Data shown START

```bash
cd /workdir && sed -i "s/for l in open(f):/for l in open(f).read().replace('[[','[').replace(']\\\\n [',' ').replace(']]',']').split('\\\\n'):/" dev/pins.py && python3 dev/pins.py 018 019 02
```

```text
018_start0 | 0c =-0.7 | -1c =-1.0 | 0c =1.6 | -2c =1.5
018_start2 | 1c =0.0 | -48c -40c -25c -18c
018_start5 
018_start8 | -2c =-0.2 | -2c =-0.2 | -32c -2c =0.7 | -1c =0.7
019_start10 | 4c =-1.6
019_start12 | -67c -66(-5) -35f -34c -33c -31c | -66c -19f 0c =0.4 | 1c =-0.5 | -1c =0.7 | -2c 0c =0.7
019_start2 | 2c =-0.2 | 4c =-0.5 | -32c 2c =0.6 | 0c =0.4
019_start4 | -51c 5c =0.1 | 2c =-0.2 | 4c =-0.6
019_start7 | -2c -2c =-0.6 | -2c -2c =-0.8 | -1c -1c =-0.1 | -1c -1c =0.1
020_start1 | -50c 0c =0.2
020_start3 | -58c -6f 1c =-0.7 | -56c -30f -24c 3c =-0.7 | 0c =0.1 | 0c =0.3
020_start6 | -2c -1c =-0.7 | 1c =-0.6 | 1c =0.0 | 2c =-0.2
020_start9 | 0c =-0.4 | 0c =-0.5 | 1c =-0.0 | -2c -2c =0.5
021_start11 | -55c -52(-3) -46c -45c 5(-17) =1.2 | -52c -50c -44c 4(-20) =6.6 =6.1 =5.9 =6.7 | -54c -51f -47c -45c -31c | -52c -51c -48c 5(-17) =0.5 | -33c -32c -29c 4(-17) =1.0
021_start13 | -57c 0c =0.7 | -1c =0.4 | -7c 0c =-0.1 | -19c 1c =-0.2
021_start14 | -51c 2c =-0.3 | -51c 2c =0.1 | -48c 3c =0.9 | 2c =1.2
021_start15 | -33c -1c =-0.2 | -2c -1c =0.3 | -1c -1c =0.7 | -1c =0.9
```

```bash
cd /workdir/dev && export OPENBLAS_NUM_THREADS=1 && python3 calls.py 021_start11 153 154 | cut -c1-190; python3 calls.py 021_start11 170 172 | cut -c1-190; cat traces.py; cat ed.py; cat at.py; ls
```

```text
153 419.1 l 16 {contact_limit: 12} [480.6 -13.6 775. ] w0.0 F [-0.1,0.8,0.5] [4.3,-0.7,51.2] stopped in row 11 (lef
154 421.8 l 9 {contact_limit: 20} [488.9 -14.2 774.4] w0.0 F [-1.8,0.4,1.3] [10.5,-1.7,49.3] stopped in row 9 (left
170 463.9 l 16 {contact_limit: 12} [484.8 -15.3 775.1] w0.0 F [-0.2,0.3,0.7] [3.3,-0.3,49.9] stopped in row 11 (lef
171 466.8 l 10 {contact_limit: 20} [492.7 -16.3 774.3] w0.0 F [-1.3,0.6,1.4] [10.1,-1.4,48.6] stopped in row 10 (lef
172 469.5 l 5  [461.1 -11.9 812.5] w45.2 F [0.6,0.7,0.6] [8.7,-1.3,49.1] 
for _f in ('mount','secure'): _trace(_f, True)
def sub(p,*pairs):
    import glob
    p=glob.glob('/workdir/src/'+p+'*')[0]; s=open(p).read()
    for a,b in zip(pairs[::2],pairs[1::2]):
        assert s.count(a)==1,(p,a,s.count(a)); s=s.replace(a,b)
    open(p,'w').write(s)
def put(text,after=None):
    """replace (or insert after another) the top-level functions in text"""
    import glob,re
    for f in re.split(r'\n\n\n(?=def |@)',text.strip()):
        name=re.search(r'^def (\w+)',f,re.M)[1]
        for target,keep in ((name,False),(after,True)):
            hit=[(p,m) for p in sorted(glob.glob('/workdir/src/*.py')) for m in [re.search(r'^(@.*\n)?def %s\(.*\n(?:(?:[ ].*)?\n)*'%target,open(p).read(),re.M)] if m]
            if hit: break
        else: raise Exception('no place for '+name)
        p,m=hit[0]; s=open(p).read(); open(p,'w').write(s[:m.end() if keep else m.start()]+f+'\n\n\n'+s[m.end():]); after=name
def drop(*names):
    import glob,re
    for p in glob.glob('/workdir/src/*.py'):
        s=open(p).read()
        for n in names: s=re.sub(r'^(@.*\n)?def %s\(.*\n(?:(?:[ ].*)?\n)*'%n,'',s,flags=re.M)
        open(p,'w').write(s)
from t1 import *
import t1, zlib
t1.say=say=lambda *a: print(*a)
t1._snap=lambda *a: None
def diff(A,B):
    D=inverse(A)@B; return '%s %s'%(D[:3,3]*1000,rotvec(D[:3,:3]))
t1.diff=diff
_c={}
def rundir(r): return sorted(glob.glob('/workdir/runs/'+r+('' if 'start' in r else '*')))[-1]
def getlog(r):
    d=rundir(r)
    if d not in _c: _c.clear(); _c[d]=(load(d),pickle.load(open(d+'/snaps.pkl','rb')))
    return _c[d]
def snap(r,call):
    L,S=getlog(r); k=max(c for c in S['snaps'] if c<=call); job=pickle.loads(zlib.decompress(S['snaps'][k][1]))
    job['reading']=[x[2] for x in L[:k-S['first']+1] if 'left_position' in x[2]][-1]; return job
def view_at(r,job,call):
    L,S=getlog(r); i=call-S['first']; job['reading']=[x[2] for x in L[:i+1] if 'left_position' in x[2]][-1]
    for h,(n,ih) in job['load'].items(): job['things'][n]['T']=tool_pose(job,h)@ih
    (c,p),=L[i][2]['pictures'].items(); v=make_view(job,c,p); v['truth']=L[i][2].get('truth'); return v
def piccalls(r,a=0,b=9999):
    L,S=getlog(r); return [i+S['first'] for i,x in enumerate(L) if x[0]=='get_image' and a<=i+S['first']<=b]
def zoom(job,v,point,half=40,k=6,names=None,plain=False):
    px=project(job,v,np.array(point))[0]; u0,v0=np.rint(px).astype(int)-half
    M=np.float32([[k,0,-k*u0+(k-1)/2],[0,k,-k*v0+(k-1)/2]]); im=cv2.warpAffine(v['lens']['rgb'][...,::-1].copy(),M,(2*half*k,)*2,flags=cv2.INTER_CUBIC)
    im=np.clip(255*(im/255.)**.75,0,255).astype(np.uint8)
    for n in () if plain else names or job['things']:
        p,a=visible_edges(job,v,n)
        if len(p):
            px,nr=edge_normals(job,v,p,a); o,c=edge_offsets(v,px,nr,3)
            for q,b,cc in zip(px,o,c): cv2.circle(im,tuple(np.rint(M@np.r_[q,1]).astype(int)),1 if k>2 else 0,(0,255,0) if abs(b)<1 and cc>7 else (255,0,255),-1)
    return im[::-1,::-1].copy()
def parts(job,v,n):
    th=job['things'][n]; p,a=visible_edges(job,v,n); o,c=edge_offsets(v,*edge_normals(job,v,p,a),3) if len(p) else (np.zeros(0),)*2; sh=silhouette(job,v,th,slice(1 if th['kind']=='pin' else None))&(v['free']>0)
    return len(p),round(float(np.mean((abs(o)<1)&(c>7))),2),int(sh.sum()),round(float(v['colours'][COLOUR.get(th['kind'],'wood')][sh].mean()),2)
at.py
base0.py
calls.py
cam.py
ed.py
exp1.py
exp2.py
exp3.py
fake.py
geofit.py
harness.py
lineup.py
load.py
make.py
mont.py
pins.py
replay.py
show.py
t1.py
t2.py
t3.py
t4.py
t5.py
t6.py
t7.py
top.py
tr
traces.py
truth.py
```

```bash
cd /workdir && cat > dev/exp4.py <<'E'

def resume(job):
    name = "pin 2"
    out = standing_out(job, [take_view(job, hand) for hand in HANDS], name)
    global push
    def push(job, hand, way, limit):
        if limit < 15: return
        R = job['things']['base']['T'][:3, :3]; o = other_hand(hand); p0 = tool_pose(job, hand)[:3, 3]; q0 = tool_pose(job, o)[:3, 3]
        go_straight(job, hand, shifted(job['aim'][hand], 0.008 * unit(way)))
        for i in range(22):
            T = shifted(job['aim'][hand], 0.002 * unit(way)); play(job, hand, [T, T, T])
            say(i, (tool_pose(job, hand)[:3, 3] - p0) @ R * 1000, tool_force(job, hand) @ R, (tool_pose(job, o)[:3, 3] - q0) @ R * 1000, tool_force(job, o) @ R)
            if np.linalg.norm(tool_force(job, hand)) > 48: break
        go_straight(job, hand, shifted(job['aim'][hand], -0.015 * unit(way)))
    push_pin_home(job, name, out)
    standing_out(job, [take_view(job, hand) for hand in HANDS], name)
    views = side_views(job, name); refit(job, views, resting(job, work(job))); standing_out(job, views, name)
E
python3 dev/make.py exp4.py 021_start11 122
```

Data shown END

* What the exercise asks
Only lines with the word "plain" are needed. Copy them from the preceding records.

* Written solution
def zoom(job,v,point,half=40,k=6,names=None,plain=False):
    for n in () if plain else names or job['things']:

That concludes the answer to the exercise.